Katalin Varga: it’s the kind of title that, beyond telling you its subject is a woman, gives nothing away and encourages you to look more closely at the synopsis and credits. You then discover it’s a Rumanian-Hungarian-UK co-production, with a first time English-speaking writer-director, Peter Strickland, at the helm. You also discover that, at its core, it’s a rape-revenge film.
If the film is more The Virgin Spring than Last House on the Left in its art-house rather than exploitation trappings, its nevertheless still a daunting combination of film-maker and material that’s far easier to get wrong than right.
As an outsider Strickland one obvious advantage: he can engage with subject matter the insider cannot. But he also thereby suffers from an obvious disadvantage: can he really understand this subject matter as an insider would. (And, if so, perhaps we then might ask which insider’s perspective that we are we talking about, that of the male perpetrator, the female victim or some third party?)
Happily Strickland proves more than adequate to the challenge he has imposed on himself, as he exposes male and female attitudes that seem both universal and the product of specific historical circumstances; draws nuanced and believable performances from his cast; and reveals an eye for landscape and place that for me recalled early Werner Herzog – perhaps not a surprising connection when we consider Katalin Varga’s Transylvanian setting and the at times Popul Vuh quality of its ambient score.
In particular, we see how the importance of honour and vendetta, coupled with a distinctly unforgiving notion of Christianity, lead to tragedy:
Katalin has concealed the secret of her rape from her husband for ten years. He thinks he is the father of (t)he(i)r child, Orban. When Katalin finally confides in a trusted friend word nevertheless gets to her husband, who orders that they leave for shaming him. Telling Orban that his grandmother is ill, Katalin sets off in search of revenge on the men who have wronged her…
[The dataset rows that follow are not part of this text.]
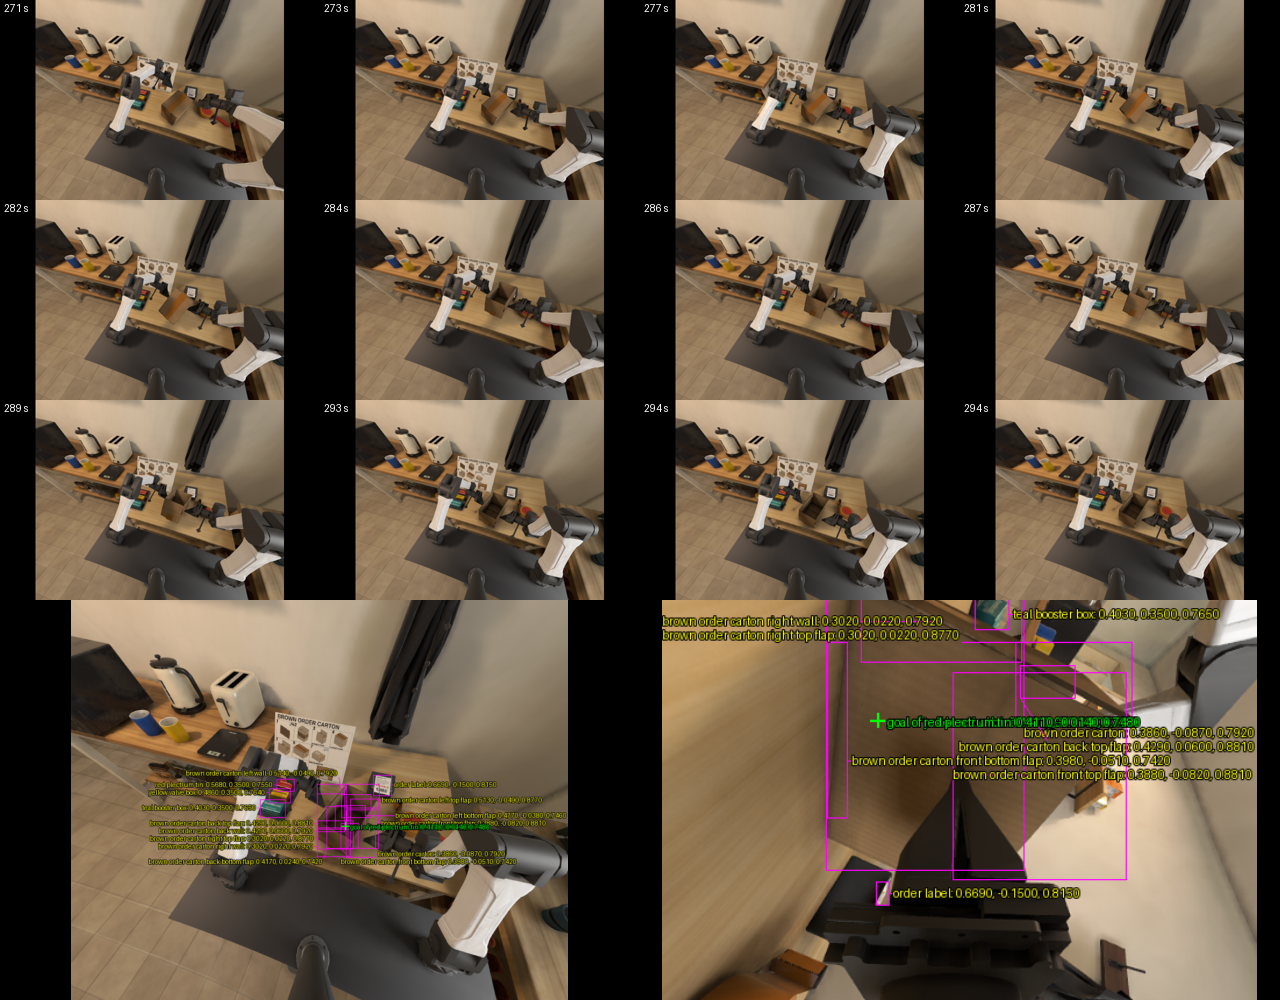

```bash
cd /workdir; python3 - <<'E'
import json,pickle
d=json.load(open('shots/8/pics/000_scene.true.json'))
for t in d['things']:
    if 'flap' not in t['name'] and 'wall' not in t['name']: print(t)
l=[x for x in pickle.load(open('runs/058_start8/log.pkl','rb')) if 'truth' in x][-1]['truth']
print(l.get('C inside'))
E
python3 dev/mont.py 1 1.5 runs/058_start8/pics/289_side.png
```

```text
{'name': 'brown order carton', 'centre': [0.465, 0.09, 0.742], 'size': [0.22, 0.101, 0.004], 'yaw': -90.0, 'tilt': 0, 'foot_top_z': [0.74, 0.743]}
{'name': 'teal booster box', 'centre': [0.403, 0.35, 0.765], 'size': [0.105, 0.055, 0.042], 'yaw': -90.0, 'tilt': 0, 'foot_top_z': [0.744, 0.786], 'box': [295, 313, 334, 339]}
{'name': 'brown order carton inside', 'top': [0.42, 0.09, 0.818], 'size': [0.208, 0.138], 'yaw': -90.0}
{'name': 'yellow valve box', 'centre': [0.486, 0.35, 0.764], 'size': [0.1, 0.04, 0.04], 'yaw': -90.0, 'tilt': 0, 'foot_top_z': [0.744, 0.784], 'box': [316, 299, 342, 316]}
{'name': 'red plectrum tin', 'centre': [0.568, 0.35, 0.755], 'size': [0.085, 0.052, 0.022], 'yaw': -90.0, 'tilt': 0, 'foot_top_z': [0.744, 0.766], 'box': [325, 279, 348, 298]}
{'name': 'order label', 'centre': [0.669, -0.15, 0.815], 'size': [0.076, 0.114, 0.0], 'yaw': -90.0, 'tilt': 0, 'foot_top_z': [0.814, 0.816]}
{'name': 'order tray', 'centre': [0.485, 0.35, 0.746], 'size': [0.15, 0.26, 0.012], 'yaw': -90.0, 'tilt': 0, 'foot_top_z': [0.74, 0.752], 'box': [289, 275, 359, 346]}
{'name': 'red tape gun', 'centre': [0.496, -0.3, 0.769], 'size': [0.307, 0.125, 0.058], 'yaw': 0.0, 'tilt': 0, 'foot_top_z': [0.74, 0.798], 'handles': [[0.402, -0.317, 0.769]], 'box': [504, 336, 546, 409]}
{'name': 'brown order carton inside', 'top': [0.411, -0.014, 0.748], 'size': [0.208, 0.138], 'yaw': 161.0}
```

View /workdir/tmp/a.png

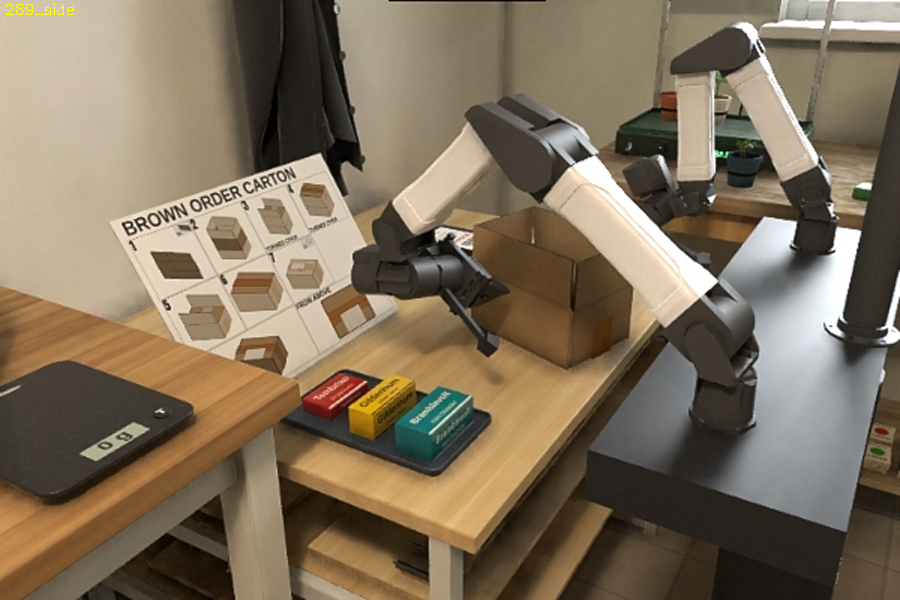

But if the story thus suggests a timelessness, the omnipresence of the mobile phone – the sole piece of (post-)modern technology present, indicates that the film is set in the post-revolutionary present. The further tragedy, if we think about the implied resurgence of Christianity post-communism and the officially atheist situation during communist rule, is how little the position of women seems to have changed over the course of two or three generations.